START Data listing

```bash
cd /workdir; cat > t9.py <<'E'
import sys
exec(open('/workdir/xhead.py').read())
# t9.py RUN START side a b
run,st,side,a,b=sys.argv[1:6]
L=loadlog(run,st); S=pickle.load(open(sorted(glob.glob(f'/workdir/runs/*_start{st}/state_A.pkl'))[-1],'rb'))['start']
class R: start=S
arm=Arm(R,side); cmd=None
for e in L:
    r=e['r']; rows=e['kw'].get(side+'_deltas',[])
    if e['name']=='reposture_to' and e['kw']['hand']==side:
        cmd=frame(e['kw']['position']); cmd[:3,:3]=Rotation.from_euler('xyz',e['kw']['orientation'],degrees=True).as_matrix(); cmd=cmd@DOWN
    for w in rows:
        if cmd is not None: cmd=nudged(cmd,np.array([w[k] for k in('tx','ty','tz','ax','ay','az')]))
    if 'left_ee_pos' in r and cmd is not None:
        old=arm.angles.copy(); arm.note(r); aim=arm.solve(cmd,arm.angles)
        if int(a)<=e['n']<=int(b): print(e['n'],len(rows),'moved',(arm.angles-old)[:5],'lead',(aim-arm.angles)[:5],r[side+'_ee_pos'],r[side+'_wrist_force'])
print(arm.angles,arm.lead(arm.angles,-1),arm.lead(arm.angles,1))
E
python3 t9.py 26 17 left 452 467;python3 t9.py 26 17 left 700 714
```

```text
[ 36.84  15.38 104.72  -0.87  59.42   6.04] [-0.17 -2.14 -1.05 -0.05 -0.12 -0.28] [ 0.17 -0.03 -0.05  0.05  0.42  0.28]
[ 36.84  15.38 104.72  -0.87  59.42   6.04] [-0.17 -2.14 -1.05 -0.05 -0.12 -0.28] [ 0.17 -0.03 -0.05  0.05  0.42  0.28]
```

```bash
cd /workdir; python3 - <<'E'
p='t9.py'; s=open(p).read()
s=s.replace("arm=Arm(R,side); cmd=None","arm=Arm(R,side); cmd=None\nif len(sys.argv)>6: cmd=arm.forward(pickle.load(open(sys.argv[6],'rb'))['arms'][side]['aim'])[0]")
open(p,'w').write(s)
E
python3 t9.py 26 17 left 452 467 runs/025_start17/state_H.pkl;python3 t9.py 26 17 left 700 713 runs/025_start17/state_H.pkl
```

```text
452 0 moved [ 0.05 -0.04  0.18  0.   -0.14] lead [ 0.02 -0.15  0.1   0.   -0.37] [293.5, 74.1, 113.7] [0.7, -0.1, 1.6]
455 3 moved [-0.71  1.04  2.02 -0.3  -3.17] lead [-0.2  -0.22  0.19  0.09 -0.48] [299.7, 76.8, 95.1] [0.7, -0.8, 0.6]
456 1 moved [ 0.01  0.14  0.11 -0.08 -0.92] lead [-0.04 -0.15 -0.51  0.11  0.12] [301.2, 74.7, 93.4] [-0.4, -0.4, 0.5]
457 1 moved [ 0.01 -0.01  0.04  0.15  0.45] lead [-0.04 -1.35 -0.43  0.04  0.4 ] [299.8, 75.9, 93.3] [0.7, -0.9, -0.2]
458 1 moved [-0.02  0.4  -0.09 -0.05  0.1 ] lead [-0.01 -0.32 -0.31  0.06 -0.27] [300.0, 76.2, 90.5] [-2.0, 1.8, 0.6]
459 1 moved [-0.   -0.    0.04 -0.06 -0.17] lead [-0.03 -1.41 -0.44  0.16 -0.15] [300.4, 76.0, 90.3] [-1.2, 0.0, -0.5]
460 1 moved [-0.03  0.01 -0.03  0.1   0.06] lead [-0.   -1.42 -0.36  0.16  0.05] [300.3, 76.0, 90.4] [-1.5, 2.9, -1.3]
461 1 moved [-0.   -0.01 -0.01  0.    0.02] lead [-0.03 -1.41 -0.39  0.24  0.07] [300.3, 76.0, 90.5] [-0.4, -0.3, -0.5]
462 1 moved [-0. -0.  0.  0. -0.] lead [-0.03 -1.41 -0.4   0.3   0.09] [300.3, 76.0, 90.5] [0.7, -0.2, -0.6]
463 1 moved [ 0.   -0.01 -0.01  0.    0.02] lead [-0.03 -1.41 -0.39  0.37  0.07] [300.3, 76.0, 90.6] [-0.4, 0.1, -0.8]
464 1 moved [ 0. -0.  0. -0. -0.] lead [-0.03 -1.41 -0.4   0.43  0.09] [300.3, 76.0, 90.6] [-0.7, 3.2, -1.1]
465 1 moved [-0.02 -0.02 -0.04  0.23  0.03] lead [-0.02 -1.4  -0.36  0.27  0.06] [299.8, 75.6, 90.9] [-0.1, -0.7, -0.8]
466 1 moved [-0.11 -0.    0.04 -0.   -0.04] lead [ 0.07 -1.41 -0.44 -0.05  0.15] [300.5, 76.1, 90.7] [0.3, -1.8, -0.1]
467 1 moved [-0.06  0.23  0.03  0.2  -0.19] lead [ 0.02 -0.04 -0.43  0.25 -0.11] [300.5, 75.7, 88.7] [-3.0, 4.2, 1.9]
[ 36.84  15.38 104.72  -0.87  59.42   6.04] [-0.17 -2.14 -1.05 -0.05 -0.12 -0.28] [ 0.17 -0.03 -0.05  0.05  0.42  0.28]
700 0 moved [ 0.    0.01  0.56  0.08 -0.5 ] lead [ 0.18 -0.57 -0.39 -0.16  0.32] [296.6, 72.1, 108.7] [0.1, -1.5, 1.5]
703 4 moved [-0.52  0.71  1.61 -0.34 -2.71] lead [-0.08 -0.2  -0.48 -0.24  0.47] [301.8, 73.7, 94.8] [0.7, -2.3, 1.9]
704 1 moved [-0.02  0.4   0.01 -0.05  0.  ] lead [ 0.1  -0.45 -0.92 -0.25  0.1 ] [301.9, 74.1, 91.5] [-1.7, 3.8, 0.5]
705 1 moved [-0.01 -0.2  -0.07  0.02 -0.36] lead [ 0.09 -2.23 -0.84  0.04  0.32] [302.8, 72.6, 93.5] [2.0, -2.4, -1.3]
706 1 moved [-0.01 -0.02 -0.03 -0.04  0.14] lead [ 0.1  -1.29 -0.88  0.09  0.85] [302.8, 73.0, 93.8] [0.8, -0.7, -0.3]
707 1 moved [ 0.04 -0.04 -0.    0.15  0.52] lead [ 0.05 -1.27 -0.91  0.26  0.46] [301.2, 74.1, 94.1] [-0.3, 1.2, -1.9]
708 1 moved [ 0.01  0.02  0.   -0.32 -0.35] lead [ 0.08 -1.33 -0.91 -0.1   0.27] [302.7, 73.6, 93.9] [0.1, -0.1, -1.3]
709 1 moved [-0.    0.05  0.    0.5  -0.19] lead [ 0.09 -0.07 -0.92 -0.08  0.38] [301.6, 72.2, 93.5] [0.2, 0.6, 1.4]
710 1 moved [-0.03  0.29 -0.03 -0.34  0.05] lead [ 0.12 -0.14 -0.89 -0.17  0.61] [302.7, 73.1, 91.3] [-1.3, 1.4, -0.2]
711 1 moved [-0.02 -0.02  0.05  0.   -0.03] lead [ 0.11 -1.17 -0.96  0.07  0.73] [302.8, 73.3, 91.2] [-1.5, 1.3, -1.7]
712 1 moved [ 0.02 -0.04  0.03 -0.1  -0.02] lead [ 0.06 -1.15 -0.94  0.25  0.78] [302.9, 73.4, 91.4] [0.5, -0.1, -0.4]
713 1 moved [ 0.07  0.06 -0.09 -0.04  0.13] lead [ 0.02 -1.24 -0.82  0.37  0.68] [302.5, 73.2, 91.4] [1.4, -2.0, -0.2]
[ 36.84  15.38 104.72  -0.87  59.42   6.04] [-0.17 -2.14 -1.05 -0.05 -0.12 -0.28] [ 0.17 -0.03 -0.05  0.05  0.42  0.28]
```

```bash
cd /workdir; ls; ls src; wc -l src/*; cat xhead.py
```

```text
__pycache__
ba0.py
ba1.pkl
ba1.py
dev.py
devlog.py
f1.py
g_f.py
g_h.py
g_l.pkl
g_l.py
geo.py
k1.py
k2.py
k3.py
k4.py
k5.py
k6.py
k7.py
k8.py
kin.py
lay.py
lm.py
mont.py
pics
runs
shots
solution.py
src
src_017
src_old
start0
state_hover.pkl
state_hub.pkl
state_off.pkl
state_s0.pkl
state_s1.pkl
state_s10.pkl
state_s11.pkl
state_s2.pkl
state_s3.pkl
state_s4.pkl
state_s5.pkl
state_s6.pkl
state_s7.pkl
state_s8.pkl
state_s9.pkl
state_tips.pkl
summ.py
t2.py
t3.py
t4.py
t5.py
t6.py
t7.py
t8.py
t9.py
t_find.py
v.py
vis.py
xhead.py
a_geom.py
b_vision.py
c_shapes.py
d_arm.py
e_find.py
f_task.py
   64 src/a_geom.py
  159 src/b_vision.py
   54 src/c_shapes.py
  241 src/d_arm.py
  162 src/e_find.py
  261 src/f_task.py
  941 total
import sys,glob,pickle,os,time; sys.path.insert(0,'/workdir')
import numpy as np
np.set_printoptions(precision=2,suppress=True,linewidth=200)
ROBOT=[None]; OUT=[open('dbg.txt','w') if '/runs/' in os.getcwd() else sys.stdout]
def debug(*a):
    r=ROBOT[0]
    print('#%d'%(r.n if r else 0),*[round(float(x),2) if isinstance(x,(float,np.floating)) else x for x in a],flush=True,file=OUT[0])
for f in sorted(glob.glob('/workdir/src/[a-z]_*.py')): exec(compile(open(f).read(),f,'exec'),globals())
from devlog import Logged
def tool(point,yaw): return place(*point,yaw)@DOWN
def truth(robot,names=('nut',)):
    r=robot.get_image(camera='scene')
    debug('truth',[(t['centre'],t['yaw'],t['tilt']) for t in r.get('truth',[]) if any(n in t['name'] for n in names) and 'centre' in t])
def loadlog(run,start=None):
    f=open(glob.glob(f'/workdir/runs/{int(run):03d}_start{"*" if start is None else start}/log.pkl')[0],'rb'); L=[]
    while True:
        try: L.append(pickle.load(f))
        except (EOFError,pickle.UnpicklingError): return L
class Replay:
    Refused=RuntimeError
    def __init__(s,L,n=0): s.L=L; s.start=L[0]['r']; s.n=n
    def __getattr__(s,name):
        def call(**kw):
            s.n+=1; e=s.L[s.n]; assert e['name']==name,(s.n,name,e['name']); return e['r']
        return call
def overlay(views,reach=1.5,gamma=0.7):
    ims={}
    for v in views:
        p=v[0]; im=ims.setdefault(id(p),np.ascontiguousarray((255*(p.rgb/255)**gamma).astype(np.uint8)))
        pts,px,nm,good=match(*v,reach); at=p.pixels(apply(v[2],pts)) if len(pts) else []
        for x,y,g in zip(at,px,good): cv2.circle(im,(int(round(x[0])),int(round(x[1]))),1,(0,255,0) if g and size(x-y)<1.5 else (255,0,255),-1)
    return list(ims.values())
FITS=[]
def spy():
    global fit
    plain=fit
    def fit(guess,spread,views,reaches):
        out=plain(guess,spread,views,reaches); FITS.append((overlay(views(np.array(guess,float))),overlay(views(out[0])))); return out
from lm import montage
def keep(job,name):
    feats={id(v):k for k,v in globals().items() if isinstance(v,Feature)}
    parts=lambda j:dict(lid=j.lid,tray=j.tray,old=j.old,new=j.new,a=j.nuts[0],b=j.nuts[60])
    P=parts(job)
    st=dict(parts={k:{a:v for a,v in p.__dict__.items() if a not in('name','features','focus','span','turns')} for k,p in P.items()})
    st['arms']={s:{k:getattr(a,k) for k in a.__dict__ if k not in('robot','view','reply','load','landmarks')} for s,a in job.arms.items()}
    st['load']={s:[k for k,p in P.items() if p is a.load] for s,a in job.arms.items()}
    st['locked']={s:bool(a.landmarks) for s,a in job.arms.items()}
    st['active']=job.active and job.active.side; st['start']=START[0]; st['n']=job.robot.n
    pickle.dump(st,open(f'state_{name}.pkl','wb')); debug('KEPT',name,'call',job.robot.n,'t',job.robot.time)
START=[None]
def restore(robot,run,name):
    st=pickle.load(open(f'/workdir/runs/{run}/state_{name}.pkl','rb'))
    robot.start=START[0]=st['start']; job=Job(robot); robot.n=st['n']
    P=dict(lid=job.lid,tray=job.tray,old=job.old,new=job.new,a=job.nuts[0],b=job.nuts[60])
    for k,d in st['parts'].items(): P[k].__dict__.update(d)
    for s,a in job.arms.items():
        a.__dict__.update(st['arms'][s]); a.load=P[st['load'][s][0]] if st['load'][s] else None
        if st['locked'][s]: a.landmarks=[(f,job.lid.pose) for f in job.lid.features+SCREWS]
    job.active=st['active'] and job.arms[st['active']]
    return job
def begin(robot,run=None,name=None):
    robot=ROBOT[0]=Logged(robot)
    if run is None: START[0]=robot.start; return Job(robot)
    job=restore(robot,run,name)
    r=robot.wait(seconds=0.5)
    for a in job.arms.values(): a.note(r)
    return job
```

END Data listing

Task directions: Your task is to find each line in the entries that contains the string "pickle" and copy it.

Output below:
L=loadlog(run,st); S=pickle.load(open(sorted(glob.glob(f'/workdir/runs/*_start{st}/state_A.pkl'))[-1],'rb'))['start']
s=s.replace("arm=Arm(R,side); cmd=None","arm=Arm(R,side); cmd=None\nif len(sys.argv)>6: cmd=arm.forward(pickle.load(open(sys.argv[6],'rb'))['arms'][side]['aim'])[0]")
import sys,glob,pickle,os,time; sys.path.insert(0,'/workdir')
        try: L.append(pickle.load(f))
        except (EOFError,pickle.UnpicklingError): return L
    pickle.dump(st,open(f'state_{name}.pkl','wb')); debug('KEPT',name,'call',job.robot.n,'t',job.robot.time)
    st=pickle.load(open(f'/workdir/runs/{run}/state_{name}.pkl','rb'))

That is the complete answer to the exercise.